Bartlet's wife Abbey is not pleased with the President making his bid for re-election without consulting her, but later decides to join him in Manchester. She tells him that he needs to reach out to his staff, some of whom believe that he should make a public apology for concealing his MS. In the end he makes the apology, not publicly, but privately to his nearest advisers. He assures them that, even though Gianelli's help is much needed, they will still run a campaign that does not shrink from handling controversial issues. In a final speech he tells them that "we’re going to write a new book. Right here. Right now."

==Production and cultural references==
The scenes purporting to be in Manchester were not shot in New Hampshire, in spite of lobbying from local residents. John Spencer, who played Leo McGarry on the show, said: "I certainly understand where the people from New Hampshire are coming from. But I think it's logistics. New Hampshire is not close enough". For financial reasons the producers decided to film the outside parts of the episodes in Bluemont, Virginia instead. The town was said to have the "quiet streets, a mix of mostly older architectural styles, fieldstone fences, and breathtaking views of rolling countryside" that the show was looking for. The hotel that the staff stayed in and is in the background of some of the scenes in the episode is The Red Fox Inn in Middleburg, VA. The house chosen - out of 55 contenders - to pass as the president's farmhouse, was the home of Purcellville mayor John Marsh. Marsh's friends and neighbours also appear as extras in the crowd scenes.

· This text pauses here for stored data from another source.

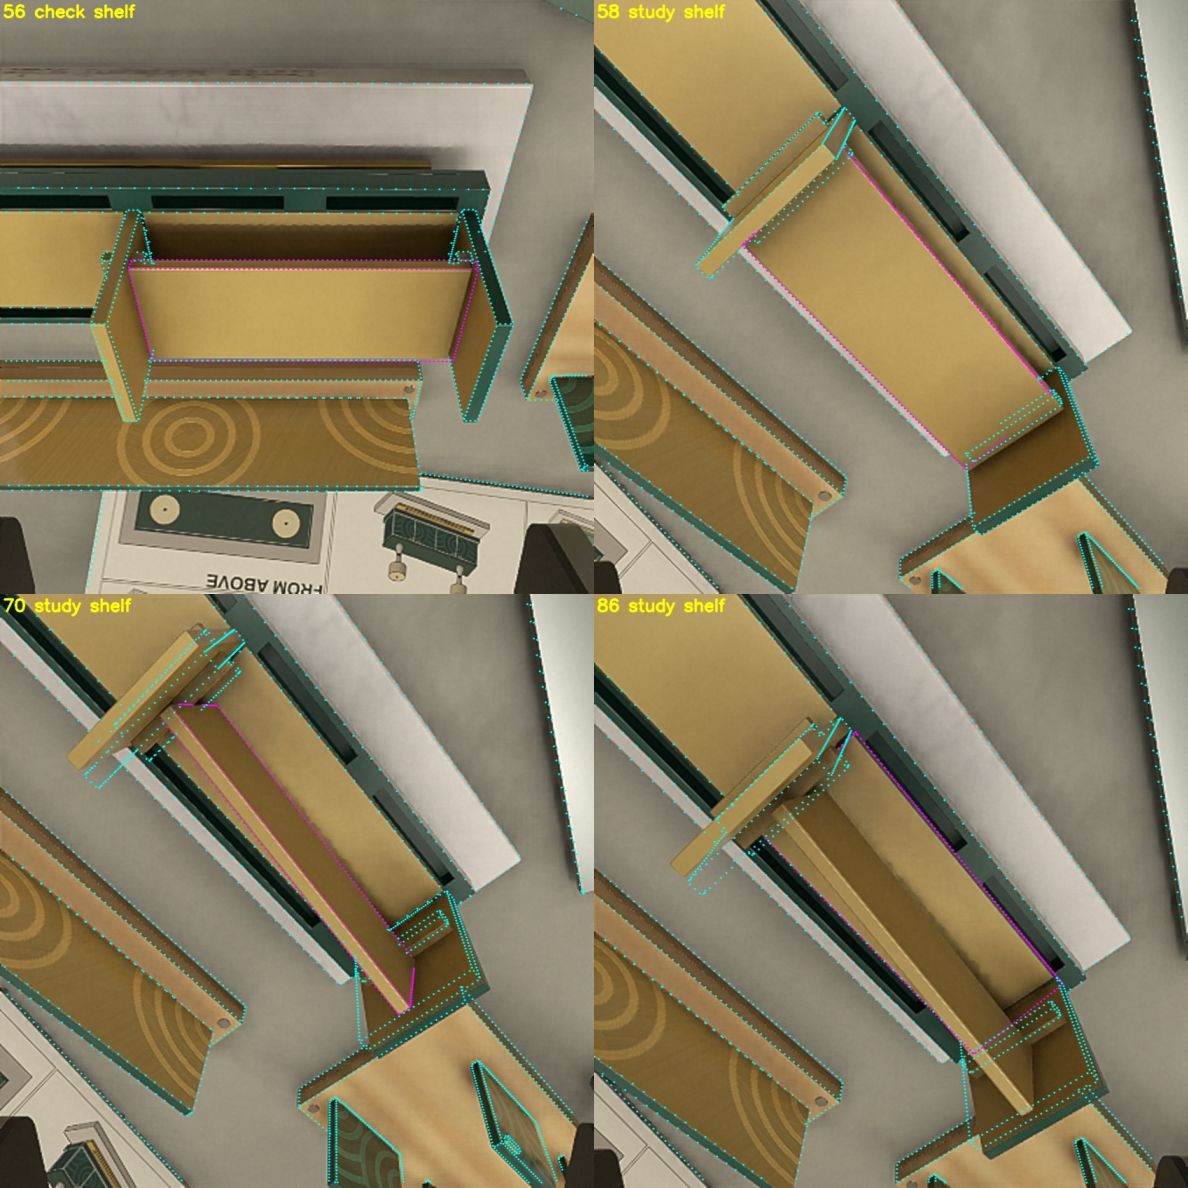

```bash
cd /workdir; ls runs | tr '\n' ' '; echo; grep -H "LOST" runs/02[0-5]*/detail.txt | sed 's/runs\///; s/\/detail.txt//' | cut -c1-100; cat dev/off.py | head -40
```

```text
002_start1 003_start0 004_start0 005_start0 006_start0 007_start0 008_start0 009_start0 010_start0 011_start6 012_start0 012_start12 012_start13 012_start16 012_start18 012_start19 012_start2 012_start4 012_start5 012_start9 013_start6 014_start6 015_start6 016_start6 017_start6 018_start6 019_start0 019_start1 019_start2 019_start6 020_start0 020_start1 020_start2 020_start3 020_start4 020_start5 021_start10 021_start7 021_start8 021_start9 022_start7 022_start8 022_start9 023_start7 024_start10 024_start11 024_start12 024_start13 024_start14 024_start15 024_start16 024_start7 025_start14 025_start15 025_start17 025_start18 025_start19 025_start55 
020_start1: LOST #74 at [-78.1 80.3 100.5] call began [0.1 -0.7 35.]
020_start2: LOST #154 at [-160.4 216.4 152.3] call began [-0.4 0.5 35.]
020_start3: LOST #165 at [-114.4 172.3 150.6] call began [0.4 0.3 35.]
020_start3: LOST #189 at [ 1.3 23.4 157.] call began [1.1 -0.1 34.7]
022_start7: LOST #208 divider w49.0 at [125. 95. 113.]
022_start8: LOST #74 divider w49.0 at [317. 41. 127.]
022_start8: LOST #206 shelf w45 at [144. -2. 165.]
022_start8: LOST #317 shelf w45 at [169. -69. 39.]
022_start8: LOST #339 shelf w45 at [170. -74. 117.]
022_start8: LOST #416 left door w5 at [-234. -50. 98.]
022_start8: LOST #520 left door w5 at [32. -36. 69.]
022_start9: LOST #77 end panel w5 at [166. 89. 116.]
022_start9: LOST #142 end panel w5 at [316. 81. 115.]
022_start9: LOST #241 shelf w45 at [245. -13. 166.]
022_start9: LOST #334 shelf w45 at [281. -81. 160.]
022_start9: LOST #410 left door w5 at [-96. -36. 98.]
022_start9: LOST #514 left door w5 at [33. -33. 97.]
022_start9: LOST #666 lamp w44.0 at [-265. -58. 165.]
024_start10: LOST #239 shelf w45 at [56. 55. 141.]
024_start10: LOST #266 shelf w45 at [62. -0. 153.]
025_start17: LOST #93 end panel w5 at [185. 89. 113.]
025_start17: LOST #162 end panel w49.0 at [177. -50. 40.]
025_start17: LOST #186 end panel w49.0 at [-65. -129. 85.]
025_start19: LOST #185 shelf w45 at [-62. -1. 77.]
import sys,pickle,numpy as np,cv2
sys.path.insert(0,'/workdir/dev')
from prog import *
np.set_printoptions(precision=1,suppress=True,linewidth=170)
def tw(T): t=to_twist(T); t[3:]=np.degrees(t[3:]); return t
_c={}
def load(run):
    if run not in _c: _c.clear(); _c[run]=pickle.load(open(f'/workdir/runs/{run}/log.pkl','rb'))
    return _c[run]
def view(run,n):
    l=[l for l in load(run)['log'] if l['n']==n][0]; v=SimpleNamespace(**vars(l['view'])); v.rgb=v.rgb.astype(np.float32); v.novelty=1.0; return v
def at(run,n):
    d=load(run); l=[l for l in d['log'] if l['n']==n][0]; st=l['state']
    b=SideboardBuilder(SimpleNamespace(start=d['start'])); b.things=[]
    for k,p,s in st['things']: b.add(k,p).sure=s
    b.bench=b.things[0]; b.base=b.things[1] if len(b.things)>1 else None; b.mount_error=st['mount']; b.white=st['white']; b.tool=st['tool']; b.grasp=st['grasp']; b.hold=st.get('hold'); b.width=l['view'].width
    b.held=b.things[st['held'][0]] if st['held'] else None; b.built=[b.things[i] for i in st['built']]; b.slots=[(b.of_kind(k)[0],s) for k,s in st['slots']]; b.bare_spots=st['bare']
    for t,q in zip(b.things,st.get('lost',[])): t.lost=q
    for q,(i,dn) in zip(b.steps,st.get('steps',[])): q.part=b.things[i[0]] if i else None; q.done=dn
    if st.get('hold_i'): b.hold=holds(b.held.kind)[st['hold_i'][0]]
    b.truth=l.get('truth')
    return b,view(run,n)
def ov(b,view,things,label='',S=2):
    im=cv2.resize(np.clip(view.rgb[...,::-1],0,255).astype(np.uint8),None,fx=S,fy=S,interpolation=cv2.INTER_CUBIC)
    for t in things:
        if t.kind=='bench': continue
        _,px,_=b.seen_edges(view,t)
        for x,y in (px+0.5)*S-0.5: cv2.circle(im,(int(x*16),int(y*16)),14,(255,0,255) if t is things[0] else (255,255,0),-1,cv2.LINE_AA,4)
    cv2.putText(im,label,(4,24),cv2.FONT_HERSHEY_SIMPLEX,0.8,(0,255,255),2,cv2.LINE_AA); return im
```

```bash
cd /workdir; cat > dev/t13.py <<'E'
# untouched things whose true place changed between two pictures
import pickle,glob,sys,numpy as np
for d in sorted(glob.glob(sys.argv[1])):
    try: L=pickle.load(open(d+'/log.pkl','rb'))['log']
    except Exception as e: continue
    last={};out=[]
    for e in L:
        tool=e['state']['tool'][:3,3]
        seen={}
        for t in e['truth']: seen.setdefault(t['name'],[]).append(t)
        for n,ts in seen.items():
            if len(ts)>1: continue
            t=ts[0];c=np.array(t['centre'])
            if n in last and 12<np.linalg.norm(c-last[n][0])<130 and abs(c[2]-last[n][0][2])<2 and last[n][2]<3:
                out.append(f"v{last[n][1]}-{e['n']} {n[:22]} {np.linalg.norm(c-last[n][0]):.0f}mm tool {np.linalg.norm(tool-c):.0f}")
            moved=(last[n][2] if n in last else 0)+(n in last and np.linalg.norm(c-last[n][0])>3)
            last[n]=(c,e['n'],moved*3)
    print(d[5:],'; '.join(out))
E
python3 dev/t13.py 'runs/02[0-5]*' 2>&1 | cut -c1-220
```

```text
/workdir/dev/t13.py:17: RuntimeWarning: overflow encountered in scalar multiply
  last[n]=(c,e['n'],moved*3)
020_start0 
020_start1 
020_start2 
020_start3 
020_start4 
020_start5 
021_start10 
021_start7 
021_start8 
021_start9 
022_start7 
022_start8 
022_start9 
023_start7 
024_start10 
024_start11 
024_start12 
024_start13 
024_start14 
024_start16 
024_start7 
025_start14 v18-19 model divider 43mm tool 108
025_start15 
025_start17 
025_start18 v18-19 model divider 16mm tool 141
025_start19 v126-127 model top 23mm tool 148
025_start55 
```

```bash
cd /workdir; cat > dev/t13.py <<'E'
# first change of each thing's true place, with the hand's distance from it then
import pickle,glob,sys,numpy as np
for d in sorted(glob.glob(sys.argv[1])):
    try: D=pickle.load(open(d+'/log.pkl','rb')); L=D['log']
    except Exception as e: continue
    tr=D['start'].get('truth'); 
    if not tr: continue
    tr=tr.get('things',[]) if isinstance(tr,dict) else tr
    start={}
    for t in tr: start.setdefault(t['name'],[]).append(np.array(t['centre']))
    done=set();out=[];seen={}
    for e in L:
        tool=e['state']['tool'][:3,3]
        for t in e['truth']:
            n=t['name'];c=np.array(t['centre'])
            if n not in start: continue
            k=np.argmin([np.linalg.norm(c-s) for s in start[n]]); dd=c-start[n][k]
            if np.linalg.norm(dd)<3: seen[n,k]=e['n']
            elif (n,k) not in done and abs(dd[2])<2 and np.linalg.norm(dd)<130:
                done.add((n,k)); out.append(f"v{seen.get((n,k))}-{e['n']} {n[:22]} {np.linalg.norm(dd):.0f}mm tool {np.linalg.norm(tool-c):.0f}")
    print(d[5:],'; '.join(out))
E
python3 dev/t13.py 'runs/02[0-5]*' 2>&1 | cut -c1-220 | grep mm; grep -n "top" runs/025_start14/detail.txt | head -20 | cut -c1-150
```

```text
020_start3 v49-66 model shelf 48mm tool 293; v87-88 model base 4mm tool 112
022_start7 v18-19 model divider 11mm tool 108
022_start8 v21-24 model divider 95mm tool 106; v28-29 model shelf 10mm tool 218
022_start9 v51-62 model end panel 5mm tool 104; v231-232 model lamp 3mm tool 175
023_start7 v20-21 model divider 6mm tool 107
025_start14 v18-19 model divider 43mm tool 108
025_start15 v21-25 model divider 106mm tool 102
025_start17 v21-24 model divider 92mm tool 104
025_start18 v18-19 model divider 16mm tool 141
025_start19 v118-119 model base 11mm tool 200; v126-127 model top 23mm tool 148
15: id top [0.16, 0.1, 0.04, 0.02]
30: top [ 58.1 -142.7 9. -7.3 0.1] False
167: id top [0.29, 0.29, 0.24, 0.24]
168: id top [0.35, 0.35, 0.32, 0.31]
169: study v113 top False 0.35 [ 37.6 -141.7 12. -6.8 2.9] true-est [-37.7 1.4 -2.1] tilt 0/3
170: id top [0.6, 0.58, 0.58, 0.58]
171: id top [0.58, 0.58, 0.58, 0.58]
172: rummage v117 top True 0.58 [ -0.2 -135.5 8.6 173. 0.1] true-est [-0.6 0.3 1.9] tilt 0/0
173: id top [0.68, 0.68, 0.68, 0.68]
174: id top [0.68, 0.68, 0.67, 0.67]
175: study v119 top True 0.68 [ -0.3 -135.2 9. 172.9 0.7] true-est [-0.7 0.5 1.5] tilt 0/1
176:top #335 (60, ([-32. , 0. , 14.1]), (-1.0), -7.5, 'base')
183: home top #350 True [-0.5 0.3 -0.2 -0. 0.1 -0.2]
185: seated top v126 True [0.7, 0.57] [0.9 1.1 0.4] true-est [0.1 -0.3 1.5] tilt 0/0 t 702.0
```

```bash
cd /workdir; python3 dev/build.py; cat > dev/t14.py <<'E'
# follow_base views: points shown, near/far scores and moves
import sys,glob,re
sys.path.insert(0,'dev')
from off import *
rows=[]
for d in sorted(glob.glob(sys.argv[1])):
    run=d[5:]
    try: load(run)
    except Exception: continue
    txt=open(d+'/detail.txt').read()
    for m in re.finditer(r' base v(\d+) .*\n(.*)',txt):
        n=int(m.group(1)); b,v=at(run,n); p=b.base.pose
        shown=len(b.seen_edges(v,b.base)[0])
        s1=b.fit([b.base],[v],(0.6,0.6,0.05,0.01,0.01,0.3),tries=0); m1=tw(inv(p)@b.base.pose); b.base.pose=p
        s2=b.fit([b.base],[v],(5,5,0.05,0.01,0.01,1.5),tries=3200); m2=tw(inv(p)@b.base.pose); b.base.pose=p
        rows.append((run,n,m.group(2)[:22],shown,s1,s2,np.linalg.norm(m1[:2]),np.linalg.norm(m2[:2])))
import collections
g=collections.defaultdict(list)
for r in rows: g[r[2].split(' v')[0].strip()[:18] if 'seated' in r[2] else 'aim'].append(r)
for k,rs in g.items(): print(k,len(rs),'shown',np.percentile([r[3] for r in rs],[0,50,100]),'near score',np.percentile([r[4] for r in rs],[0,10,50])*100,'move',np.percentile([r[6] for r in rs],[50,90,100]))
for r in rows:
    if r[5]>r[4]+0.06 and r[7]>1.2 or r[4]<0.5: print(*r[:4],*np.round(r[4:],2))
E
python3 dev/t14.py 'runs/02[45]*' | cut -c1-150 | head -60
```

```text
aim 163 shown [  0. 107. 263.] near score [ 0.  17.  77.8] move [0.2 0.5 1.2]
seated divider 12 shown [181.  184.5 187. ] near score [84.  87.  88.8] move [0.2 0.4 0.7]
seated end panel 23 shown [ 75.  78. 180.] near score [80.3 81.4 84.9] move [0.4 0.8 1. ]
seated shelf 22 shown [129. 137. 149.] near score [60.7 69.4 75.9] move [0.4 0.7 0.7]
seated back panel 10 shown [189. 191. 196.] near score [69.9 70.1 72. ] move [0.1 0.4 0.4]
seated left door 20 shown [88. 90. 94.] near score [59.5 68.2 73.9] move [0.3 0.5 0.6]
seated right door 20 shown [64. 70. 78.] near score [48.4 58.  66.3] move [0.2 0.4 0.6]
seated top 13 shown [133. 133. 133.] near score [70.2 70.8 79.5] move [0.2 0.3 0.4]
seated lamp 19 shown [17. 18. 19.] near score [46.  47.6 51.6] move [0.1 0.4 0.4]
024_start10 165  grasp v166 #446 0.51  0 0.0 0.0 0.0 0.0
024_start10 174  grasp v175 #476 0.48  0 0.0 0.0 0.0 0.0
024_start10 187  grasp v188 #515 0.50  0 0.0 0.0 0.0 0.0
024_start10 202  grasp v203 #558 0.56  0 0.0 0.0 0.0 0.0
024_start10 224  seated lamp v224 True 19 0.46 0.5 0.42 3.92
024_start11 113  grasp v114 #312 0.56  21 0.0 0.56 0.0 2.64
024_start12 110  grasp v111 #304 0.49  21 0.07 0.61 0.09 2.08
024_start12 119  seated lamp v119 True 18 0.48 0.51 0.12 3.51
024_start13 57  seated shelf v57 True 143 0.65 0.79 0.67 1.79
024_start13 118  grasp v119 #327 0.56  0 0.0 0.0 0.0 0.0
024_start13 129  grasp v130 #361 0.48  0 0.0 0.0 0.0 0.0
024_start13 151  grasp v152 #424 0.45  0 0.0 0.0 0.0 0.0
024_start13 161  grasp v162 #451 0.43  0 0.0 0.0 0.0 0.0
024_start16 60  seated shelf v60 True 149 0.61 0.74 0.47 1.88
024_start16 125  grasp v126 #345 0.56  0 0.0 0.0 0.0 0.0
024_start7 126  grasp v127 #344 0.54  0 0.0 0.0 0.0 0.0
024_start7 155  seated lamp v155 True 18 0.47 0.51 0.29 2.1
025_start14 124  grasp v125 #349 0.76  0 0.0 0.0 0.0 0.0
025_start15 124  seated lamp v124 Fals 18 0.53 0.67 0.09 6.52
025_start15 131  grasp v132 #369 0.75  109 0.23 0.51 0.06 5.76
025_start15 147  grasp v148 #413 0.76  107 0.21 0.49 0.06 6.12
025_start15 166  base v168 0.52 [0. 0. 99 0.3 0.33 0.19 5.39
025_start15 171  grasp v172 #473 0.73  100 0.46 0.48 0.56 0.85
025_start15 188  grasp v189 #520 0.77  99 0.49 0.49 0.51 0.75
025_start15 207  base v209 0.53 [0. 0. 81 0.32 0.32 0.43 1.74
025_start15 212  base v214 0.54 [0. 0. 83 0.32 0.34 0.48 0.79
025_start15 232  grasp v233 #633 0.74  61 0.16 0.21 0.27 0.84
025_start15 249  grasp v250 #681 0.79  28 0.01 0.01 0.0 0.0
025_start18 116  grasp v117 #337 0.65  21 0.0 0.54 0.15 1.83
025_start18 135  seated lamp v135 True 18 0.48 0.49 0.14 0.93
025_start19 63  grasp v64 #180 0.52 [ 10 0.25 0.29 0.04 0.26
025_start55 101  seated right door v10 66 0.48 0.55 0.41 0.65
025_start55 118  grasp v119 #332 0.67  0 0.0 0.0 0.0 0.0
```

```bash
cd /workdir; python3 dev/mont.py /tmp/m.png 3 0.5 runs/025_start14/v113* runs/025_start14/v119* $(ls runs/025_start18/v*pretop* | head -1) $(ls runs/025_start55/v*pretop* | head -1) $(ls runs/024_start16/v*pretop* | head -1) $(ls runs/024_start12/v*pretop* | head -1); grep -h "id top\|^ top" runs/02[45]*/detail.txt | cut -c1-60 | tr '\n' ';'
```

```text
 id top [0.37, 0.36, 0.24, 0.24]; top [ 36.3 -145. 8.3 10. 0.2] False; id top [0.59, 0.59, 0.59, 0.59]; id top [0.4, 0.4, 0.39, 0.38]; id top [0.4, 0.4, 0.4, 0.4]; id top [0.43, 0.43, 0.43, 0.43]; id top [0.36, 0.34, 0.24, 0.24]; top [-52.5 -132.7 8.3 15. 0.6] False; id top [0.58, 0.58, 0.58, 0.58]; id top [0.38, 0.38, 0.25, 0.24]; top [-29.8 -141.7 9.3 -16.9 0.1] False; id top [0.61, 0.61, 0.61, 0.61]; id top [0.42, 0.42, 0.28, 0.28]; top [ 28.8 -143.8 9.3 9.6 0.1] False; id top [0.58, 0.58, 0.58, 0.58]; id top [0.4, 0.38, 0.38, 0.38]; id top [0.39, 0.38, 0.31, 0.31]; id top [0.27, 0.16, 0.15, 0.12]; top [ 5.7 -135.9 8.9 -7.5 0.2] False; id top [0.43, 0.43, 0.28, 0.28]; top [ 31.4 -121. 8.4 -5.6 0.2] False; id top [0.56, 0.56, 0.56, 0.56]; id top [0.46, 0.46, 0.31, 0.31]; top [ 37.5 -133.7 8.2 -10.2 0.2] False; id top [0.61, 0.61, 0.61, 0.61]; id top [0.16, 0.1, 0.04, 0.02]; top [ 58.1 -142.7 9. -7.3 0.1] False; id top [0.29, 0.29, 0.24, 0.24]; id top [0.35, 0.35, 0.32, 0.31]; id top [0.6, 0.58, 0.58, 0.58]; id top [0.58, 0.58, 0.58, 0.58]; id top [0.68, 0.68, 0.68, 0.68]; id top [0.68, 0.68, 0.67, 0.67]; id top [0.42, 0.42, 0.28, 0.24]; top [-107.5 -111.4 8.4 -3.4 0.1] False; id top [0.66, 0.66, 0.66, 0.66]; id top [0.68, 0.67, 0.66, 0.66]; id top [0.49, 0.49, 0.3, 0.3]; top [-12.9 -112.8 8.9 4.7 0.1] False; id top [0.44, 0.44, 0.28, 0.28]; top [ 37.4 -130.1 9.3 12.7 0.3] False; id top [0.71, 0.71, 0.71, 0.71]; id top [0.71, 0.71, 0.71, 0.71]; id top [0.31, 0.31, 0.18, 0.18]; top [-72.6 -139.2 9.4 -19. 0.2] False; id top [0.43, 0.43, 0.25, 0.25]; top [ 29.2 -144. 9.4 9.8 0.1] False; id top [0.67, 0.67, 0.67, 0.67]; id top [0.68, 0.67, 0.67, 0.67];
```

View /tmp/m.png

For the sub-plot about the morning-after pill, former Clinton economic adviser Gene Sperling was brought in for consultation. Such a drug, called Mifepristone, was in fact approved in the United States in September 2000; one of the last months of the Clinton presidency. Also the political issues related to Haiti have close parallels to an episode in the Clinton presidency: the return of President Jean-Bertrand Aristide to power by the United States in 1994.

==Reception==

The second episode was an Emmy nominee for Outstanding Art Direction for a Single-Camera Series. It also earned a Golden Reel Award nomination for Best Sound Editing in Television Series. The two episodes were also nominated for Series Storyline at the 2002 SHINE Awards, a prize awarded for "accurate and honest portrayals of sexuality".

Jenny Halper, writing for UGO, was less than impressed with the pre-season special episode, and wrote that "the season really kicks off" with the "flashback intensive" "Manchester"-episodes. Britt Gillette, of The DVD Report, counted "Manchester Part I" among the more dramatic episodes on the show, with special reference to C.J.'s blunder, and the debate over the president's apology. Deborah of Television Without Pity gave both episodes the grade "A". The A.V. Club's Steve Heisler gave the two episodes a B+. He believed these two episodes were "meant to center the characters and the audience" after the previous season, ending in the season finale "Two Cathedrals". "And like most things on The West Wing," he continued, "it’s a long, messy, spectacular road to a perfect (likely quippy) end."